Simplified presentation of endocannabinoid signaling in the synaptic cleft. 2-AG is synthesized by DAGL in the postsynaptic neuron. After being excreted to the cleft, 2-AG activates presynaptic CB1. Finally, it is degraded by either MAGL in the postsynaptic neuron or by one of the ABHD’s in the presynaptic one. MAGL is colocalized with CB1. ABHD6 regulates AMPA. This is probably important for CB1-independent anti-seizure activity of ABHD6 inhibitors [92,95]. AEA is synthesized by NAPE-PLD. AEA may activate both CB1 and TRPV1, although the latter case is more complex. AEA may act on postsynaptic and presynaptic TRPV1. FABP, HSP70s, and probably AMT take part in AEA reuptake. Blocking this transport may be a valid therapeutic strategy, as it increases AEA extracellular levels, and thus leads to proportionally stronger activation of presynaptic TRPV1 than normal. FAAH inhibition, on the other hand, leads eventually to activation of TRPV1 in both synaptic neurons [93,94]. Green arrows indicate activation of receptors. Bold black arrows show main paths of 2-AG and AEA. Thin black arrows depict colocalization of CB1 and MAGL, and regulation of AMPA by ABHD6. Proteins are colored depending on their functions: enzymes associated mainly with 2-AG (blue), enzymes associated mainly with AEA (pink), eCB reuptake proteins (gray).

Figure 3

A schematic presentation of ECS components targeted in cancer.
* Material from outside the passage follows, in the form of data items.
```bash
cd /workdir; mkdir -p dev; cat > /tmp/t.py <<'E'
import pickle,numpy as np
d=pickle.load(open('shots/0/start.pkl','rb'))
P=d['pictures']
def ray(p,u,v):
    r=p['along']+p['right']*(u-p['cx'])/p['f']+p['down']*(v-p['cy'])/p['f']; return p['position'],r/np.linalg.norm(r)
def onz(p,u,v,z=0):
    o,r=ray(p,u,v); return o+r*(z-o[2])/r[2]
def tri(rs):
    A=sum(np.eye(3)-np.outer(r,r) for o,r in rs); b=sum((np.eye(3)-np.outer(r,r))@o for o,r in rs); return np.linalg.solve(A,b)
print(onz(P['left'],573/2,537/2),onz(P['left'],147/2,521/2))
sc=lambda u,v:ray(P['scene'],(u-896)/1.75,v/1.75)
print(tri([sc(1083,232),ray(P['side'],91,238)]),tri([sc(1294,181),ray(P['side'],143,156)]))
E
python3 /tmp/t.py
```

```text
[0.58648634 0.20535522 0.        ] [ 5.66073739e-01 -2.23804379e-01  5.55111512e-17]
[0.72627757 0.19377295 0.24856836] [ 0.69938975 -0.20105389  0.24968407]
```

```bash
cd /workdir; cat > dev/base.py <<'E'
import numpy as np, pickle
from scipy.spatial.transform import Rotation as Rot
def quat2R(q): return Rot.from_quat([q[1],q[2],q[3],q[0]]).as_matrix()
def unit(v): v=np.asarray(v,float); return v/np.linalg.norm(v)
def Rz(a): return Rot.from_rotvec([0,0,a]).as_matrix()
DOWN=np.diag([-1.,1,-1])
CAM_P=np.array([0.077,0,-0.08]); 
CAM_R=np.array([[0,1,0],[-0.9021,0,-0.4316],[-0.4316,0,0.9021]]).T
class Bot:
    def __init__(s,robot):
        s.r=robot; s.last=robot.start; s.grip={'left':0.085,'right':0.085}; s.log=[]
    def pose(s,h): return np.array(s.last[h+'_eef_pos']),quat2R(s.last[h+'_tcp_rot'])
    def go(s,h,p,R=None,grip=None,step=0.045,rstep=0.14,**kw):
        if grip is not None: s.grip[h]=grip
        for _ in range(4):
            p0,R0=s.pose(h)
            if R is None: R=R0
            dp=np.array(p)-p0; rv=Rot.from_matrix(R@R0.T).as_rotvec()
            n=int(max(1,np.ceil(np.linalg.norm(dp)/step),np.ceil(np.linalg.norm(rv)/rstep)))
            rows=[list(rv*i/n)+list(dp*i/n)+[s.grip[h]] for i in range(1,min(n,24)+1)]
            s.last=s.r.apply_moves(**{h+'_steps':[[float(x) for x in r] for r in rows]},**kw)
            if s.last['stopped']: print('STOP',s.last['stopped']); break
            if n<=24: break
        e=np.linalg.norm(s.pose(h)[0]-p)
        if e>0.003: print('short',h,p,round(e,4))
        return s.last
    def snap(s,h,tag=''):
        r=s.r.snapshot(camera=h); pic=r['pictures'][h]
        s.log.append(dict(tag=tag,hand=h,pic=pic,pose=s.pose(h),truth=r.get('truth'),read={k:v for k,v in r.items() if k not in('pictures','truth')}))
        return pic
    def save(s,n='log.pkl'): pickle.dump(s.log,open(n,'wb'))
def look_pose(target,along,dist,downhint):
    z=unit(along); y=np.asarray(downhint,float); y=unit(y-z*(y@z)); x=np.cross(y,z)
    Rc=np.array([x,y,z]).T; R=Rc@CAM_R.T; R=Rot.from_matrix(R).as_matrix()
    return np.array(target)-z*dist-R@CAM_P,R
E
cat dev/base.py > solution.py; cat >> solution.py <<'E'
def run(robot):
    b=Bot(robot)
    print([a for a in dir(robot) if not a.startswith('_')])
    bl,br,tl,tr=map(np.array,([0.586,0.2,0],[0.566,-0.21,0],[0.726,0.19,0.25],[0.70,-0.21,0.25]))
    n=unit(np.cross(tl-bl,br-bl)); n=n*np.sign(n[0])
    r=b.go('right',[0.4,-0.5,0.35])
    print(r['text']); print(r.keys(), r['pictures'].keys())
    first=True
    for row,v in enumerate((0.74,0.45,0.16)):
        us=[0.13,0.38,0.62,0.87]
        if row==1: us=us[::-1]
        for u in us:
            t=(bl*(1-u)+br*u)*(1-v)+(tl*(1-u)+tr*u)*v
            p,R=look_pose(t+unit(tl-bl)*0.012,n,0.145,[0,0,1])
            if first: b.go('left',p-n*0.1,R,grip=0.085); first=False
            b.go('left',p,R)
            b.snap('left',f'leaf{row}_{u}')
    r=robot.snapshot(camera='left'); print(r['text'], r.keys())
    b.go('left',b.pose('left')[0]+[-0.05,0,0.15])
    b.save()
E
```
The figure shows typical and new directions of ECS modulation in neoplasm diseases. Well-investigated directions include the activation of CBRs or TRPV1, suppression of GPR55 signaling as well as the inhibition of FAAH and MAGL. Promising targets may be another cannabinoid degrading enzyme, NAAA [264] as well as CB2 heteromers, such as CB2-HER2 and CB2-CXCR4, as activation of CB2 inhibits HER2 and CXCR4 signaling, respectively [265,266]. Green arrows indicate protein activation, red arrows—inhibition. Black arrows with red lines show HER2 or CXCR4 inhibition by CB2 activation in respective heterodimers.